9The word actually listed was nooch, “my father,” but as Court de Gébelin had just pointed out, the prefix “Ni” indicated first person.

1Another example of selective reasoning: while ac does signify plural, and while schwon-ac was indeed translated as “white people,” the word schwon was listed with its correct meaning, “sour.”

2In this and the following paragraph, Court de Gébelin either misunderstands or chooses to disagree with the book’s organization. BF explains it in his reply of May 7.

3Zeisberger ended his book with a translation of the Lord’s Prayer and the Ten Commandments.

4Stephen Sewall had sent Court de Gébelin a drawing of the inscription on Dighton Rock, in the Taunton River, which the Frenchman discussed with BF in January: XXXIV, 260.

5Stephen Sewall was also a founding member of the American Academy of Arts and Sciences, for which see XXXIV, 264–5, 360–2.

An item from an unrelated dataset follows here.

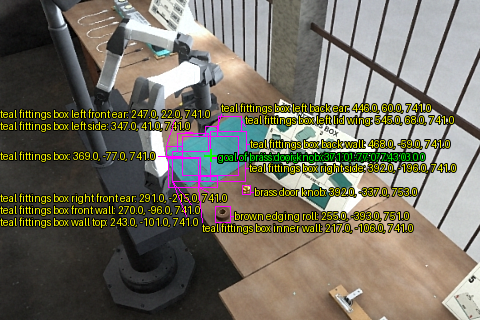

6The Société apollonienne was formed on Nov. 17, 1780 (and not earlier, as we surmised when we identified a fête apollonienne with the Société: XXXII, 577n). Court de Gébelin delivered the inaugural speech, “Sur la nécessité où est l’homme de vivre en société,” on Nov. 23, and other members, including Cordier de St. Firmin (XXIX, 530n), the abbé Rozier (XX, 27n; XXIX, 353n), and La Dixmerie (XXIX, 529n), spoke or read from their works: Bachaumont, Mémoires secrets, XVI, 64–5, 82–3, 85–6.

The Société, also known as “Le Musée” or the “Musée littéraire” and eventually as the “Musée de Paris,” is not to be confused with its rival, the scientifically oriented Musée de Monsieur launched by Pilâtre de Rozier in 1781. See Bachaumont, Mémoires secrets, XVIII, 173–4; XX, 116–17; XXI, 191–2, 219; Louis Amiable, “Les Origines maçonniques du Musée de Paris et du Lycée,” Révolution Française 31 (July–December, 1896), 484–500; Louis Amiable, Une Loge maçonnique d’avant 1789 … (Paris, 1897), pp. 188–95; Daniel Ligou, ed., Dictionnaire de la Franc-maçonnerie (3rd ed., Paris, 1991), pp. 839, 1128–9. For the importance of these societies to the intellectual life of the period see Hervé Guénot, “Musées et lycées parisiens (1780–1830),” Dix-huitième Siècle 18 (1986), 249–67; Roger Hahn, The Anatomy of a Scientific Institution: the Paris Academy of Sciences, 1666–1803 (Berkeley, 1971), pp. 106–7.